Je suis très heureux que vous ayez posé cette question. C’est un espace évolutif qui change, tout comme David. Plus David se rapproche de la réalisation et de la libération, plus l’espace ressemble à la maison de sa mère. Donc tu as raison, c’est un espace complètement différent au début, comme si le canapé était recouvert de plastique la première fois qu’on le voit.

J’ai écrit un petit livre que j’ai appelé « Storm Book » pour mon équipe et j’ai divisé le film en neuf « tempêtes » avec des titres et des chapitres. C’est un livre très ambitieux — 140 pages — et j’y explique chaque détail de l’évolution de l’histoire tout au long du film. Cela nous a permis de dire très facilement : « Oh, nous tournons une scène de la tempête cinq et maintenant le magasin de meubles ressemble à ceci. » Je devais être très précis envers ma pauvre équipe.

Donc ils en ont tous reçu une copie avant de commencer ?

Oui.

Je sais que vous avez mentionné Fellini et Buñuel, mais y a-t-il quelque chose de plus moderne qui vous a inspiré ?

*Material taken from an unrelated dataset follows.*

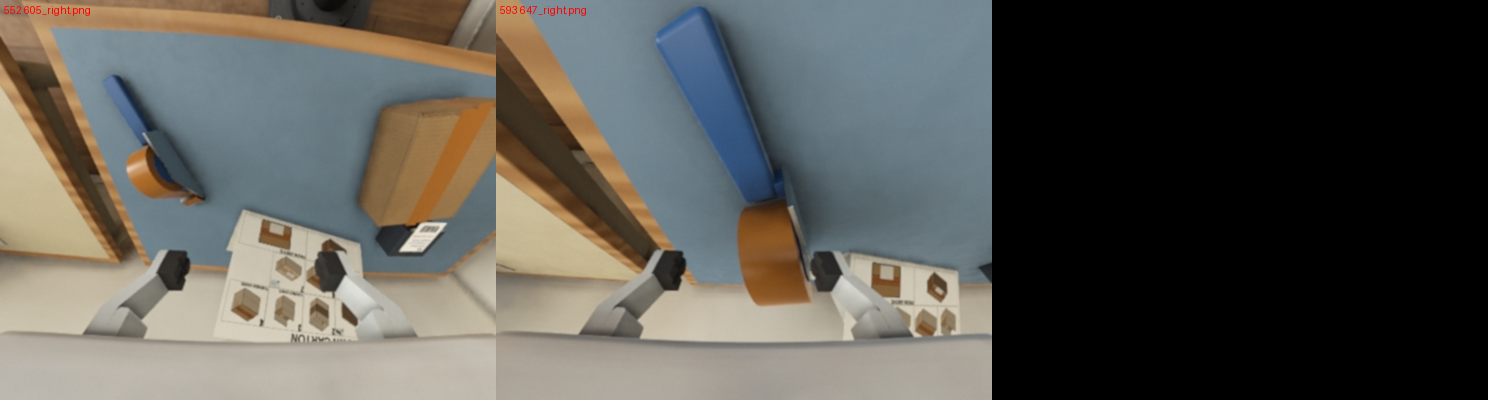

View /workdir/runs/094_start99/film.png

La vérité est que j’ai grandi avec des films comme « Freaky Friday » et « 13 Going on 30 ». Cela ressemble à une blague, mais j’adore ces films. Ils jouent avec cette étrange sensibilité du réalisme magique qui, je pense, a un impact profond. Regardez « 13, en route vers 30 ». Bien sûr, c’est une comédie idiote, mais au fond, je pense que c’est une découverte de soi et de ce que signifie grandir. Honnêtement, je voulais faire une version moderne de « Freaky Friday ». Ce n’est pas une comédie brillante comme la photo de Lindsay Lohan, mais c’est pareil dans le sens où c’est si bizarre. Et regardez « Princess Diaries », vous savez, je pense que c’est aussi très similaire dans ce sens. Alors oui, j’ai revu tous ces films.

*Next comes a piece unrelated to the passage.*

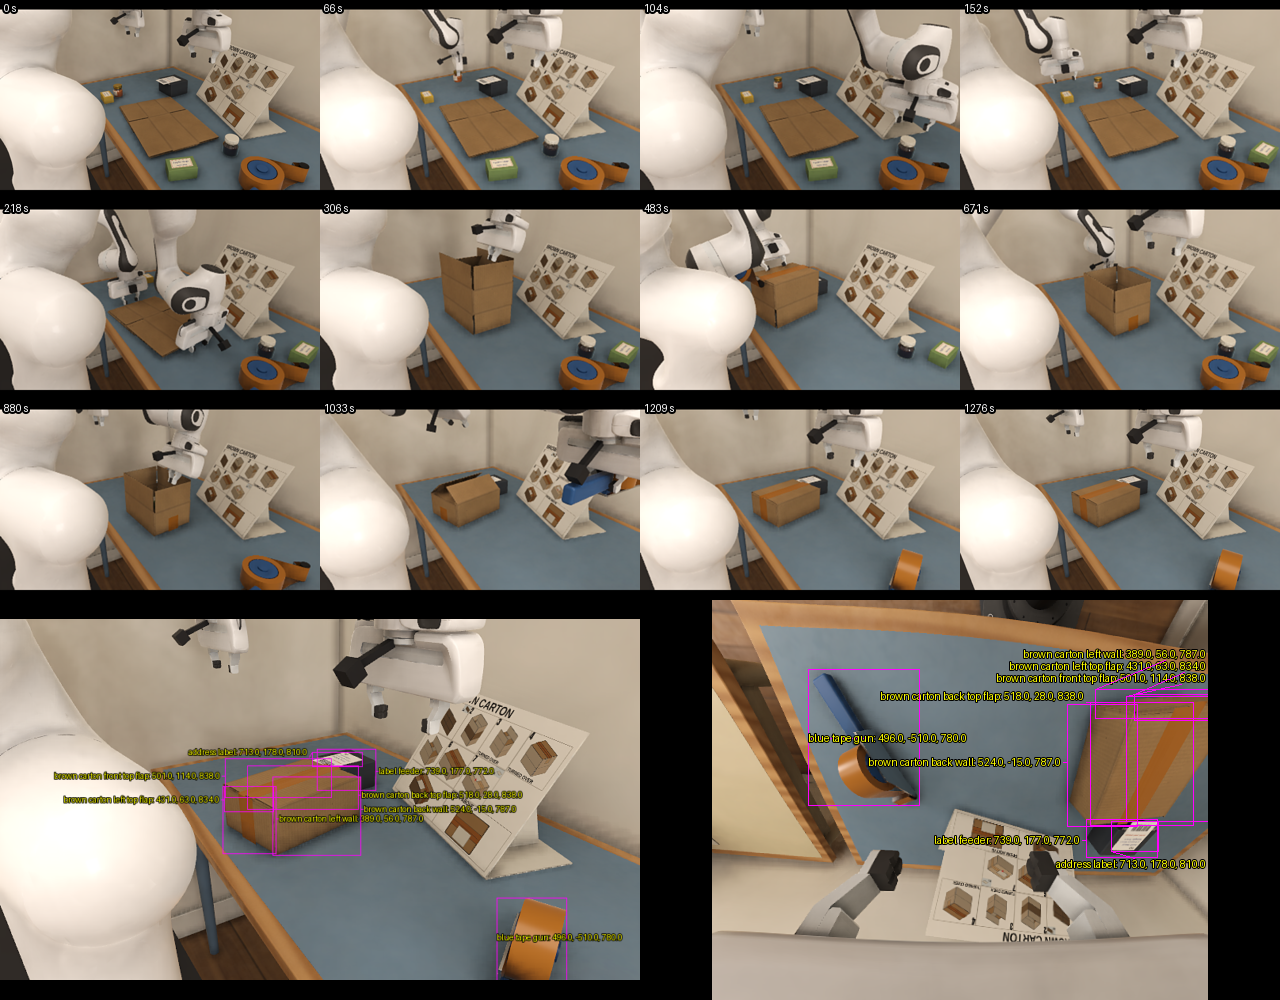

Quand vous le dites comme ça, je pense que « Mother, Couch » partage ce genre de réalisme étrange avec ces films.

Ouais, « Freaky Friday » pourrait aussi être une horreur. Changer de corps avec ta mère ? Genre, c’est une idée folle.

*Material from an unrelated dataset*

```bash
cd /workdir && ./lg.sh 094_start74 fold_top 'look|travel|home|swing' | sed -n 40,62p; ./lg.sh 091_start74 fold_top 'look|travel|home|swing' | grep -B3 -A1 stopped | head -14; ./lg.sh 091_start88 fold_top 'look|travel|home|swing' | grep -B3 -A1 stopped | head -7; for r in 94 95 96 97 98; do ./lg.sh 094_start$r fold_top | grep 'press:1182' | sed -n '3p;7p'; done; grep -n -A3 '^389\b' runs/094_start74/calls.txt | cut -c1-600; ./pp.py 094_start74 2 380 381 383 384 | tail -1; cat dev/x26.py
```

Je pense que le plus exemplaire de ce réalisme magique était la scène du déluge culminant où le canapé devient un bateau pour Mère. Qu’est-ce que cette scène signifiait pour vous et pour le film dans son ensemble ?

Cette scène ne fait pas partie du livre. J’avais juste besoin de visualiser ce sentiment du moment où le chagrin vous frappe vraiment et ce que l’on ressent lorsque l’on perd quelqu’un et que l’on lâche quelqu’un. Et je n’ai pas pu trouver de meilleure référence ou idée que d’être englouti par un océan noir et sombre. C’est en quelque sorte une métaphore parfaite. Si le film parle de chagrin – je veux dire, il s’agit de bien plus encore – mais s’il s’agit de chagrin, alors je devais aussi amener le public jusqu’au bout avec émotion. Je sais que c’est exagéré et sorti de nulle part, mais c’est fidèle à ce que l’on ressent. Et en tant que cinéaste, il faut toujours revenir à ce qui est vrai.

Le casting était absolument phénoménal pour un premier long métrage. Diriez-vous que tout le monde était votre premier choix ?

Je suis évidemment un grand fan des acteurs. Les acteurs que vous voyez dans le film étaient mes premiers choix sur la liste dont je rêvais lorsque nous étions en pré-production. La seule chose que j’ai dû faire pour convaincre était Ellen Burstyn. Elle m’a terrifié à deux reprises : d’abord avec « L’Exorciste », puis avec « Requiem for a Dream », et en lisant également son livre biographique, je savais qu’elle l’avait en elle. Je savais juste qu’elle pouvait y aller. Je devais l’avoir.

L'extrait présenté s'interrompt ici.